“Rame ya...” komentar Sivia akhirnya. Terus terang dia senang berada di
tengah keluarga kecil ini. Bercanda, makan bersama, saling peduli, beda
sekali dengan keluarganya yang hampir tak pernah tahu di mana yang satu
dan yang lainnya berada kecuali malam hari. Itu pun saat semuanya pulang
untuk tidur.
“Ify dan Gabriel memang selalu bertengkar. Tapi justru itu yang membuat rumah ini ramai,” Bunda tersenyum bijak.
Seandainya Mama sebijak Bunda, pikir Sivia.
“Tapi walaupun gue suka berantem sama Ify, gue tetep bakal jadi yang pertama maju kalo adik gue disakiti. Siapapun orangnya!”

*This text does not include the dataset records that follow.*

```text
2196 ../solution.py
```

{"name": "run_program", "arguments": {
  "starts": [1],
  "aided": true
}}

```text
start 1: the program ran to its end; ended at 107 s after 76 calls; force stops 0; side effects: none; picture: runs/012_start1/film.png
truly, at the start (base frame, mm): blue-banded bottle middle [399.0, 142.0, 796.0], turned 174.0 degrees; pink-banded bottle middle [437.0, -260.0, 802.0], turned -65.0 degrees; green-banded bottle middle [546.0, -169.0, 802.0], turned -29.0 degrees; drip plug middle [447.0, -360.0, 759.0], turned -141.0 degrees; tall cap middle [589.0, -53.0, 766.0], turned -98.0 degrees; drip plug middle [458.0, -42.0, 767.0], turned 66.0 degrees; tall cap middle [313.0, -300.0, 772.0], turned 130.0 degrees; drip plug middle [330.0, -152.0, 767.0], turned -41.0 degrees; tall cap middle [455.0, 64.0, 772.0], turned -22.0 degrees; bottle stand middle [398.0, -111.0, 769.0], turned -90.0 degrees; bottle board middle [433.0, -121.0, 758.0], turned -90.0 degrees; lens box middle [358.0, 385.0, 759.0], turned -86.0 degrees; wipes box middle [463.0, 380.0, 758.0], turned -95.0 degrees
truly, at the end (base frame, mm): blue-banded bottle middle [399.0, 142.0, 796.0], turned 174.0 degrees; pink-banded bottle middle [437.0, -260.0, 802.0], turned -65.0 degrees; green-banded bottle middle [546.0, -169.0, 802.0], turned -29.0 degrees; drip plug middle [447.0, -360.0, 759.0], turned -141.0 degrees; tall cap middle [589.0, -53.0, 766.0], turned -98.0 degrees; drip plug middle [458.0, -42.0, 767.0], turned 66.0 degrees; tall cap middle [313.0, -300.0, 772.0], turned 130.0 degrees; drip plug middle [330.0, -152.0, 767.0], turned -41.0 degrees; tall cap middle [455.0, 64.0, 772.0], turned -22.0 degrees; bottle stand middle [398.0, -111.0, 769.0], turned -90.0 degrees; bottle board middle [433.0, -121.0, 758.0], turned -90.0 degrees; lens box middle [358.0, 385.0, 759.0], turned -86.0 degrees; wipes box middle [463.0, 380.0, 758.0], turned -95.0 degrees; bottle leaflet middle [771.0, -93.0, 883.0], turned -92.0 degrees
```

Perkataan Gabriel menciptakan desiran aneh di dada Sivia.
Apakah ini merupakan peringatan tak langsung dari Gabriel untuknya?
Apakah Gabriel sebenarnya mengetahui kebohongannya? Sivia jadi tertunduk
karenanya.
“Hei, tapi jangan bilang Ify, ya, dia bisa geer.” Bisikan Gabriel membuat Sivia sedikit tenang.
Ah, mungkin ini ketakutanku aja. Mana mungkin Gabriel tahu tentang semua ini?
“Eh Siv, lo anak SMA Teitan ya?” tanya Ify.
“Iya,” jawab Sivia singkat. Ta Tuhan... semoga dia tidak mengenaliku.
“Sepertinya gue pernah ketemu lo deh.” Ify berusaha mengingat-ingat. “Lo kenal Rio nggak?”
“Rio?! Tahu sih, tapi nggak kenal akrab,” jawab Sivia seraya mengambil lauk yang disodorkan Gabriel.
“Ify, kamu ini kayak detektif aja, tanya ini, tanya itu. Kapan makannya?” sela Bunda.
“Nggak ada salahnya dong, Bun. Ify kan Cuma pengen kenal lebih dekat
ama calon kakak ipar,” balas Ify seraya melirik lucu kepada Sivia yang
tersipu malu. “Lagian Sivia-nya nggak keberatan kok. Ya kan, Siv?”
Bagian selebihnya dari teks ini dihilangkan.